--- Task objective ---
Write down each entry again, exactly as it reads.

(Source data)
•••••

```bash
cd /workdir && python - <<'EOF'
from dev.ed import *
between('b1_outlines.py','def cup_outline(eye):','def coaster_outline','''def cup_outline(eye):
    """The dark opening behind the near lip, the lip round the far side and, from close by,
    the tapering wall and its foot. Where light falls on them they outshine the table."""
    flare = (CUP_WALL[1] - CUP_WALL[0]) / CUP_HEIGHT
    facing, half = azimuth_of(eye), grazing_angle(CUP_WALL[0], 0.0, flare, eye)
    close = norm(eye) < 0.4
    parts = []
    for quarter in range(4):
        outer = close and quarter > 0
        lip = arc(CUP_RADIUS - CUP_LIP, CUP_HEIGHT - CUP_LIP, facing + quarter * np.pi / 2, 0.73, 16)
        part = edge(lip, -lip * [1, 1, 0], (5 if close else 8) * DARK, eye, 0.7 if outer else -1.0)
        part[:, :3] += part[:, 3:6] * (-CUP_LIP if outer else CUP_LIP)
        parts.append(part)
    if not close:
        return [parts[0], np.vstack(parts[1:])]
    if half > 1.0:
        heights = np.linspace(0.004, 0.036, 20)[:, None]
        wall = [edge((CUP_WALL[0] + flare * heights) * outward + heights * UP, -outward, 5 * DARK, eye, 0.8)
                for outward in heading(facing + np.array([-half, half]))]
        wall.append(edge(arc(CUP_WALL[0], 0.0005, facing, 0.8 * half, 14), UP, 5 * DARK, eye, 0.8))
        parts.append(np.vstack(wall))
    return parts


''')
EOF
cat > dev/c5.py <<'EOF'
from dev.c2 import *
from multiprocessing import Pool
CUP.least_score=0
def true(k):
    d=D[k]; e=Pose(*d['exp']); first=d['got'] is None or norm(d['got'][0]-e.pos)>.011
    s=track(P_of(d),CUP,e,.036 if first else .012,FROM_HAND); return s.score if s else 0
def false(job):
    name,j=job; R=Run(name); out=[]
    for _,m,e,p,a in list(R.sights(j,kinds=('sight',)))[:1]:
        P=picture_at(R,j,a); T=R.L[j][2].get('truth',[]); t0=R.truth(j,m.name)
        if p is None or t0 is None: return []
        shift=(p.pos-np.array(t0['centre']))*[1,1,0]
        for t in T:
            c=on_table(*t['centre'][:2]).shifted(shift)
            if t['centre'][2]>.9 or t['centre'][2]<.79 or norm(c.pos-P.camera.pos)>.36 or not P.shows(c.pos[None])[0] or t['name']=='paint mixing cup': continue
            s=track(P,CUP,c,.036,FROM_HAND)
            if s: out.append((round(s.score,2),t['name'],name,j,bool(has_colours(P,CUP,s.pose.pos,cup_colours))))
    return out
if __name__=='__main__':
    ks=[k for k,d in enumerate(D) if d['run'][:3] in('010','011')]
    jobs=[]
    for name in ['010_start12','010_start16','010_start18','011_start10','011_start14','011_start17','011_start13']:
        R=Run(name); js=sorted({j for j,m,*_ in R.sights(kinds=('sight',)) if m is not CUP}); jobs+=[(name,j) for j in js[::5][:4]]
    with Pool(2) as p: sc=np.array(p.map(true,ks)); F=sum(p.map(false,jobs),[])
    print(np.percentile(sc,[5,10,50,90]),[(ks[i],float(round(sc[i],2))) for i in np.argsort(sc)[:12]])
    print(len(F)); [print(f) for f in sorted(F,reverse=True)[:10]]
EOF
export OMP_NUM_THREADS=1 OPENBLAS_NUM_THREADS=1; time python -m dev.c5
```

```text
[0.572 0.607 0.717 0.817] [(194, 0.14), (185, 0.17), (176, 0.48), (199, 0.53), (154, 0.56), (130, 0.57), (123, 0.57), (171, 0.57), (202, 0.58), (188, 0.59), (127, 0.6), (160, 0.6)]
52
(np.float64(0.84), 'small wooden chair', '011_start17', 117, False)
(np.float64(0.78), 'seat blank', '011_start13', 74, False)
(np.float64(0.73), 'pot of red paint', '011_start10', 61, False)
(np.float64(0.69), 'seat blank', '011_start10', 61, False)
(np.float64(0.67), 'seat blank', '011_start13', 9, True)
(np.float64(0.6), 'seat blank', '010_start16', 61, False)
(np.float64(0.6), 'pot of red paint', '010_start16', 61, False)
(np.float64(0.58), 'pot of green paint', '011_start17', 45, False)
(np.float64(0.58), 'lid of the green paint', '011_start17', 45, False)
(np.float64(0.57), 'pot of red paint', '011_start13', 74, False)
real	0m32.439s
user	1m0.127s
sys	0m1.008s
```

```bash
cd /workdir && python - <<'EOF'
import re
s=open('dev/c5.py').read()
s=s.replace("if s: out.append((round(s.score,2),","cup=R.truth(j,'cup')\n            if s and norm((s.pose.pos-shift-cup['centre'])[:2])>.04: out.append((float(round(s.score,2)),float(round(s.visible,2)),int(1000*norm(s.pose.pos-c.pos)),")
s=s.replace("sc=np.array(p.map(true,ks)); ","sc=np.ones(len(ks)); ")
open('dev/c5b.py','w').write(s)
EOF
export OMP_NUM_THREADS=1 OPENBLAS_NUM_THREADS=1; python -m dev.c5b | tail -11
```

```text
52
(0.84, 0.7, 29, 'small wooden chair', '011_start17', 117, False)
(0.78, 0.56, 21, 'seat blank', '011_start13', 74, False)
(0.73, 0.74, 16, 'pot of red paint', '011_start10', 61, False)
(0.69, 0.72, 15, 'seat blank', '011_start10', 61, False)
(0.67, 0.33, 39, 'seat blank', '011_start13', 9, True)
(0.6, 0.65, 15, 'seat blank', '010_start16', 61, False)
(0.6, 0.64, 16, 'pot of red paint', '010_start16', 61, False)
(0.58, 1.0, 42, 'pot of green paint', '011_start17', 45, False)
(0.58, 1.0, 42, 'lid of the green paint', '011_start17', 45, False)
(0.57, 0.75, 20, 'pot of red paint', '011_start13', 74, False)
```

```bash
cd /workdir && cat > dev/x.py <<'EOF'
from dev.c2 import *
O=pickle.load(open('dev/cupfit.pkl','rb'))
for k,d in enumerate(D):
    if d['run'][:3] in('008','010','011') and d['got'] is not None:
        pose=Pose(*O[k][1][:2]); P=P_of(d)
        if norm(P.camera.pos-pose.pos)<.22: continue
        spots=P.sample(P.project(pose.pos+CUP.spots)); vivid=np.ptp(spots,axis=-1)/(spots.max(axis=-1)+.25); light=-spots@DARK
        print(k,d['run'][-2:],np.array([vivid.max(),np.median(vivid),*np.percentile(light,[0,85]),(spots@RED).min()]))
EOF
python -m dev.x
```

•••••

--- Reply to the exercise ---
```bash
cd /workdir && python - <<'EOF'
from dev.ed import *
between('b1_outlines.py','def cup_outline(eye):','def coaster_outline','''def cup_outline(eye):
    """The dark opening behind the near lip, the lip round the far side and, from close by,
    the tapering wall and its foot. Where light falls on them they outshine the table."""
    flare = (CUP_WALL[1] - CUP_WALL[0]) / CUP_HEIGHT
    facing, half = azimuth_of(eye), grazing_angle(CUP_WALL[0], 0.0, flare, eye)
    close = norm(eye) < 0.4
    parts = []
    for quarter in range(4):
        outer = close and quarter > 0
        lip = arc(CUP_RADIUS - CUP_LIP, CUP_HEIGHT - CUP_LIP, facing + quarter * np.pi / 2, 0.73, 16)
        part = edge(lip, -lip * [1, 1, 0], (5 if close else 8) * DARK, eye, 0.7 if outer else -1.0)
        part[:, :3] += part[:, 3:6] * (-CUP_LIP if outer else CUP_LIP)
        parts.append(part)
    if not close:
        return [parts[0], np.vstack(parts[1:])]
    if half > 1.0:
        heights = np.linspace(0.004, 0.036, 20)[:, None]
        wall = [edge((CUP_WALL[0] + flare * heights) * outward + heights * UP, -outward, 5 * DARK, eye, 0.8)
                for outward in heading(facing + np.array([-half, half]))]
        wall.append(edge(arc(CUP_WALL[0], 0.0005, facing, 0.8 * half, 14), UP, 5 * DARK, eye, 0.8))
        parts.append(np.vstack(wall))
    return parts


''')
EOF
cat > dev/c5.py <<'EOF'
from dev.c2 import *
from multiprocessing import Pool
CUP.least_score=0
def true(k):
    d=D[k]; e=Pose(*d['exp']); first=d['got'] is None or norm(d['got'][0]-e.pos)>.011
    s=track(P_of(d),CUP,e,.036 if first else .012,FROM_HAND); return s.score if s else 0
def false(job):
    name,j=job; R=Run(name); out=[]
    for _,m,e,p,a in list(R.sights(j,kinds=('sight',)))[:1]:
        P=picture_at(R,j,a); T=R.L[j][2].get('truth',[]); t0=R.truth(j,m.name)
        if p is None or t0 is None: return []
        shift=(p.pos-np.array(t0['centre']))*[1,1,0]
        for t in T:
            c=on_table(*t['centre'][:2]).shifted(shift)
            if t['centre'][2]>.9 or t['centre'][2]<.79 or norm(c.pos-P.camera.pos)>.36 or not P.shows(c.pos[None])[0] or t['name']=='paint mixing cup': continue
            s=track(P,CUP,c,.036,FROM_HAND)
            if s: out.append((round(s.score,2),t['name'],name,j,bool(has_colours(P,CUP,s.pose.pos,cup_colours))))
    return out
if __name__=='__main__':
    ks=[k for k,d in enumerate(D) if d['run'][:3] in('010','011')]
    jobs=[]
    for name in ['010_start12','010_start16','010_start18','011_start10','011_start14','011_start17','011_start13']:
        R=Run(name); js=sorted({j for j,m,*_ in R.sights(kinds=('sight',)) if m is not CUP}); jobs+=[(name,j) for j in js[::5][:4]]
    with Pool(2) as p: sc=np.array(p.map(true,ks)); F=sum(p.map(false,jobs),[])
    print(np.percentile(sc,[5,10,50,90]),[(ks[i],float(round(sc[i],2))) for i in np.argsort(sc)[:12]])
    print(len(F)); [print(f) for f in sorted(F,reverse=True)[:10]]
EOF
export OMP_NUM_THREADS=1 OPENBLAS_NUM_THREADS=1; time python -m dev.c5
```

```text
[0.572 0.607 0.717 0.817] [(194, 0.14), (185, 0.17), (176, 0.48), (199, 0.53), (154, 0.56), (130, 0.57), (123, 0.57), (171, 0.57), (202, 0.58), (188, 0.59), (127, 0.6), (160, 0.6)]
52
(np.float64(0.84), 'small wooden chair', '011_start17', 117, False)
(np.float64(0.78), 'seat blank', '011_start13', 74, False)
(np.float64(0.73), 'pot of red paint', '011_start10', 61, False)
(np.float64(0.69), 'seat blank', '011_start10', 61, False)
(np.float64(0.67), 'seat blank', '011_start13', 9, True)
(np.float64(0.6), 'seat blank', '010_start16', 61, False)
(np.float64(0.6), 'pot of red paint', '010_start16', 61, False)
(np.float64(0.58), 'pot of green paint', '011_start17', 45, False)
(np.float64(0.58), 'lid of the green paint', '011_start17', 45, False)
(np.float64(0.57), 'pot of red paint', '011_start13', 74, False)
real	0m32.439s
user	1m0.127s
sys	0m1.008s
```

```bash
cd /workdir && python - <<'EOF'
import re
s=open('dev/c5.py').read()
s=s.replace("if s: out.append((round(s.score,2),","cup=R.truth(j,'cup')\n            if s and norm((s.pose.pos-shift-cup['centre'])[:2])>.04: out.append((float(round(s.score,2)),float(round(s.visible,2)),int(1000*norm(s.pose.pos-c.pos)),")
s=s.replace("sc=np.array(p.map(true,ks)); ","sc=np.ones(len(ks)); ")
open('dev/c5b.py','w').write(s)
EOF
export OMP_NUM_THREADS=1 OPENBLAS_NUM_THREADS=1; python -m dev.c5b | tail -11
```

```text
52
(0.84, 0.7, 29, 'small wooden chair', '011_start17', 117, False)
(0.78, 0.56, 21, 'seat blank', '011_start13', 74, False)
(0.73, 0.74, 16, 'pot of red paint', '011_start10', 61, False)
(0.69, 0.72, 15, 'seat blank', '011_start10', 61, False)
(0.67, 0.33, 39, 'seat blank', '011_start13', 9, True)
(0.6, 0.65, 15, 'seat blank', '010_start16', 61, False)
(0.6, 0.64, 16, 'pot of red paint', '010_start16', 61, False)
(0.58, 1.0, 42, 'pot of green paint', '011_start17', 45, False)
(0.58, 1.0, 42, 'lid of the green paint', '011_start17', 45, False)
(0.57, 0.75, 20, 'pot of red paint', '011_start13', 74, False)
```

```bash
cd /workdir && cat > dev/x.py <<'EOF'
from dev.c2 import *
O=pickle.load(open('dev/cupfit.pkl','rb'))
for k,d in enumerate(D):
    if d['run'][:3] in('008','010','011') and d['got'] is not None:
        pose=Pose(*O[k][1][:2]); P=P_of(d)
        if norm(P.camera.pos-pose.pos)<.22: continue
        spots=P.sample(P.project(pose.pos+CUP.spots)); vivid=np.ptp(spots,axis=-1)/(spots.max(axis=-1)+.25); light=-spots@DARK
        print(k,d['run'][-2:],np.array([vivid.max(),np.median(vivid),*np.percentile(light,[0,85]),(spots@RED).min()]))
EOF
python -m dev.x
```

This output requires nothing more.